Via Kottke, some calming words for parents of young children. The author was motivated to write them by the hypercompetitive and overstressed comments she saw from other parents in response to one mother's query about what her 4 1/2 year old should know.

Were I a parent I might not follow all of the advice, but the core principles for parents seem pretty wise: accept that your kids will learn at their own pace, and make more time to be with them. If you actually play with them, they'll pick up a lot.

The Wikileaks disclosures, revisited

The other day I mentioned my uneasiness with Wikileaks' disclosure of U.S. diplomatic cables.
I don't see much good coming from the Wikileaks disclosures. I certainly don't see the good outweighing the harm, at least to the U.S.
Those statements need revisiting.

First, "the Wikileaks disclosures" makes it sound like Wikileaks and its founder, Julian Assange, themselves were primarily responsible for obtaining the information. They weren't, of course: the information apparently was obtained by a comparative nobody in the U.S. government. However, as a correspondent for The Economist points out, a disturbing number of people, including Sen. Joe Lieberman, have decided that hounding Wikileaks is the proper approach to dealing with the disclosures it facilitates. (Lieberman got Amazon to stop hosting Wikileaks following publication of the cables.) It should be obvious by now that such a strategy is futile: "The Net interprets censorship as damage and routes around it."
With or without WikiLeaks, the personel [sic], technical know-how, and ideological will exists to enable anonymous leaking and to make this information available to the public. Jailing Thomas Edison in 1890 would not have darkened the night.
Lieberman's actions, by the way, should surprise no one: he has an authoritarian streak a mile wide and loves the national security state.

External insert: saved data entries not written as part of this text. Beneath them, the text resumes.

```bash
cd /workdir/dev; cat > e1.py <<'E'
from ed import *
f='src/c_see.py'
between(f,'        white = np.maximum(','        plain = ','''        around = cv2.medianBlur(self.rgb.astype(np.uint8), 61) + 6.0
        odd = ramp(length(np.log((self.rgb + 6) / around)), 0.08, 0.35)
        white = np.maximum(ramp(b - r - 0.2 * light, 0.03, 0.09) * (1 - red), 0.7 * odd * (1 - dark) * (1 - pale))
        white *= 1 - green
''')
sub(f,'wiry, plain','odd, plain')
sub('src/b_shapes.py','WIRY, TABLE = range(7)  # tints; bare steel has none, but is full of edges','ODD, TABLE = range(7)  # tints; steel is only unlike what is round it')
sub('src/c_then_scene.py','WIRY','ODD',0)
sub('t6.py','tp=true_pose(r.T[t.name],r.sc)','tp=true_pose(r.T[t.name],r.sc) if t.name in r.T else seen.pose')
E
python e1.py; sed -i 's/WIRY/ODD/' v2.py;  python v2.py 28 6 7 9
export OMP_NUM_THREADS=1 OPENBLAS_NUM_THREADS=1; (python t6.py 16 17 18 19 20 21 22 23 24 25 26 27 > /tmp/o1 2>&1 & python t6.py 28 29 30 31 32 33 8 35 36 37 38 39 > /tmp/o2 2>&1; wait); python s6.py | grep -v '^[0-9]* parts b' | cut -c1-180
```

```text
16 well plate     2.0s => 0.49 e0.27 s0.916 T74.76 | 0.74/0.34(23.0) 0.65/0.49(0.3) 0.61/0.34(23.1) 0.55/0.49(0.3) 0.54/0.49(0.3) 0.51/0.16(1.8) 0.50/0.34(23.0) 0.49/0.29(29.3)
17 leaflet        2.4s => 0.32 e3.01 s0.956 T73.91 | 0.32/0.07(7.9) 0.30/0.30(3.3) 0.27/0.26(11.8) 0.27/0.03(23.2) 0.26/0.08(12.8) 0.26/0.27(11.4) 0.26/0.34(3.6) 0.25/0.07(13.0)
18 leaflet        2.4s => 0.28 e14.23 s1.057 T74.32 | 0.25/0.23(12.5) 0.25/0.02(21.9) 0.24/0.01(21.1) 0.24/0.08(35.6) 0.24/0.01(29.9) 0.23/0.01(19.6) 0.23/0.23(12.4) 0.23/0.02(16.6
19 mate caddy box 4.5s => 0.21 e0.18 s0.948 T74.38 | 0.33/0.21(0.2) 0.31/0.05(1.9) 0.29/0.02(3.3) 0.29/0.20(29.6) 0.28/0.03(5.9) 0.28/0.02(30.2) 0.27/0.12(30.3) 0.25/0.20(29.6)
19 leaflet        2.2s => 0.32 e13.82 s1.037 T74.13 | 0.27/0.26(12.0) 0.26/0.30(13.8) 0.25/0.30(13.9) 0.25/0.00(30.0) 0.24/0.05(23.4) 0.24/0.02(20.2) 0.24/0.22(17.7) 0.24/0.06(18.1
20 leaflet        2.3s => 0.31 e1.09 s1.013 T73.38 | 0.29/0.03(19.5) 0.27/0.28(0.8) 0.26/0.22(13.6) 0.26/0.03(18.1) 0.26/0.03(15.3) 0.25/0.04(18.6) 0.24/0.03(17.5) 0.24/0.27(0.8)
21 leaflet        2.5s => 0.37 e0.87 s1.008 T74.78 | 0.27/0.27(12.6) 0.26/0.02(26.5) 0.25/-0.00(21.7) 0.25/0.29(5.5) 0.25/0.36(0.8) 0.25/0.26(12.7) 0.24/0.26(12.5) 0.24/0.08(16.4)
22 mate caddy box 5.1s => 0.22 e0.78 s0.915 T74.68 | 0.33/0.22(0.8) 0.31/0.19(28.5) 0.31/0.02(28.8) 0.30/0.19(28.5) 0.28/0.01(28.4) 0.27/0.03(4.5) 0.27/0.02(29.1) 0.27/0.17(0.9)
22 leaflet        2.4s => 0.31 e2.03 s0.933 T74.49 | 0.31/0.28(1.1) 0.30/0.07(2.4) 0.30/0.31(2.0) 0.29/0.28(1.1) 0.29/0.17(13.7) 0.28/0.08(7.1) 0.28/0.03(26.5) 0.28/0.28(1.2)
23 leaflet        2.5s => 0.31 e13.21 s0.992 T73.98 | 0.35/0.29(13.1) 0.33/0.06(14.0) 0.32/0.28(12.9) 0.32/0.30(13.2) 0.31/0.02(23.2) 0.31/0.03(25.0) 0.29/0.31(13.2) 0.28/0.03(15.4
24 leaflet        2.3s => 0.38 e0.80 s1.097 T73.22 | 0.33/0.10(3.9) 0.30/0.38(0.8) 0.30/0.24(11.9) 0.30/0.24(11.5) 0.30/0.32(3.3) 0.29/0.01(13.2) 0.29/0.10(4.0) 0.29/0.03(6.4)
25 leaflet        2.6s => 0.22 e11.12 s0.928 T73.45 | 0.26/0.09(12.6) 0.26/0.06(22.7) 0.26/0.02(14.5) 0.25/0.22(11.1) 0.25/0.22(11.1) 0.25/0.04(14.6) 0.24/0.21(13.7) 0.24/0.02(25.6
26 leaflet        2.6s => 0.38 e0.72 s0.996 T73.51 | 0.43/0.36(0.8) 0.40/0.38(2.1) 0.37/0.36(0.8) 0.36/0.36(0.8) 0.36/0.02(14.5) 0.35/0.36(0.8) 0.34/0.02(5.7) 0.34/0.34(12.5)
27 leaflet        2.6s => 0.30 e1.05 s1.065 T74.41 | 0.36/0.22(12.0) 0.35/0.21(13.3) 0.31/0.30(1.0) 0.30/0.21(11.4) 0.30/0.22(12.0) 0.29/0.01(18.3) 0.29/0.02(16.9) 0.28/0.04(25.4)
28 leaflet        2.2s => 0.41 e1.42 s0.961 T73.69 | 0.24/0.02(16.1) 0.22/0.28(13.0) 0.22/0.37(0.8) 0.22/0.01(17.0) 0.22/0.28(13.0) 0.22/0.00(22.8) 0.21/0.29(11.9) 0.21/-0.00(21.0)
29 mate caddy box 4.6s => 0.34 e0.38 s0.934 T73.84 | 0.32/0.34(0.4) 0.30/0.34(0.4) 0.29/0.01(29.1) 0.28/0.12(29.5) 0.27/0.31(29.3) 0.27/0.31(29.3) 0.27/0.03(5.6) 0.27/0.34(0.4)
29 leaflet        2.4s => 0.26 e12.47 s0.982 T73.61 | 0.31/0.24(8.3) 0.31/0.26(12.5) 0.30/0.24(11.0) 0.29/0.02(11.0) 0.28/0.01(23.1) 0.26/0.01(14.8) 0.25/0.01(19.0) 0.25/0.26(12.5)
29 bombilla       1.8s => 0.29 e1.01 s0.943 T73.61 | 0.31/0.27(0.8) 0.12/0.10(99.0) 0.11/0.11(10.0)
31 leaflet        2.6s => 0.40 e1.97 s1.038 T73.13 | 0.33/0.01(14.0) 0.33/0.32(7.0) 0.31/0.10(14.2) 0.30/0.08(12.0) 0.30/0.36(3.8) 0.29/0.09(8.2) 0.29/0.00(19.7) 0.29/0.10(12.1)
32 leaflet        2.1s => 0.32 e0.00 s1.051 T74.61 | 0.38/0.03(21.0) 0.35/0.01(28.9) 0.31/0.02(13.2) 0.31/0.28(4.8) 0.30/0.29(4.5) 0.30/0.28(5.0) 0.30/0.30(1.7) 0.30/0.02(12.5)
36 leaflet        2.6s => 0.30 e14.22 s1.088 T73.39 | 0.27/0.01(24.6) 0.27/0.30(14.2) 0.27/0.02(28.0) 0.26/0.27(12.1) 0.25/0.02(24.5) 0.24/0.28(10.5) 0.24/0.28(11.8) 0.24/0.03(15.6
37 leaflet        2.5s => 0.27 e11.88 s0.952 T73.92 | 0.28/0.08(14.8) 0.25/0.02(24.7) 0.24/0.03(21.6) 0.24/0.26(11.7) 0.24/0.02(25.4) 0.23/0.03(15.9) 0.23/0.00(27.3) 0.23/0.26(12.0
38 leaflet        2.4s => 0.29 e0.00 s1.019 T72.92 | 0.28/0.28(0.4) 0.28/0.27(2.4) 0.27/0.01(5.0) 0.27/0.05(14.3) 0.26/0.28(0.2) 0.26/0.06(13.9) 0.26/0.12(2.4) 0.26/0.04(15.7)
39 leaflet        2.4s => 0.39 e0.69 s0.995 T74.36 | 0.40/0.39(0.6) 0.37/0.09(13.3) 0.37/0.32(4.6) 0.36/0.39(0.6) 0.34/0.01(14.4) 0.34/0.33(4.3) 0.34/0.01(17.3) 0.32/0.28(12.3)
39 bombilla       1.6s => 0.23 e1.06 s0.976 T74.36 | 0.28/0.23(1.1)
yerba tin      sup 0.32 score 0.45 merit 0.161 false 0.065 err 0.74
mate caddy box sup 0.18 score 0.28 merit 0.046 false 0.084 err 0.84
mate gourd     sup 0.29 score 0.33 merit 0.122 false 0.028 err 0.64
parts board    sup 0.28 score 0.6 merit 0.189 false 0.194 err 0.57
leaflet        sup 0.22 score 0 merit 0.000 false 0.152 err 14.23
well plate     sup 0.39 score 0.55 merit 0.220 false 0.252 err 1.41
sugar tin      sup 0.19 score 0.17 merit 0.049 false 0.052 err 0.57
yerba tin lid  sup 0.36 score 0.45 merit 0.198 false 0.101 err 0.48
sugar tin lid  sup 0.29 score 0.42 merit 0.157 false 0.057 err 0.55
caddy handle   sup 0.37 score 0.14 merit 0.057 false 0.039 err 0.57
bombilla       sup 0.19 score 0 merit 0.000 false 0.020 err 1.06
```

The other matter I've reexamined is what "good" will or won't arise from the publication of these cables. I maintain that foreign officials will be less inclined to share information on a confidential or unofficial basis because they will not wish to be embarrassed by future leaks (which, frankly, I regard as inevitable). The ability of U.S. foreign service personnel to gather information thus will be reduced, and I can only see that as a blow to U.S. foreign policy as a whole.

On the other hand, the aforelinked Salon piece by Glenn Greenwald makes an excellent point:
Note that Lieberman here is desperate to prevent American citizens -- not The Terrorists -- from reading the WikiLeaks documents which shed light on what the U.S. Government is doing. His concern is domestic consumption.
(Emphasis is in the original text.)

If the rest of the world can see the documents, why stop U.S. citizens? Greenwald found nine facts he claimed had not been reported by The Washington Post, clearly implying that more nuggets unknown to the U.S. public were to be found among the leaked documents.

That brings us back to the "good" that leaking these documents might accomplish. From a foreign policy standpoint, I see none, but from a domestic standpoint, who can tell? Will U.S. citizens learn things they should know about their government?

(Thanks to Daring Fireball for the links that inspired this reconsideration.)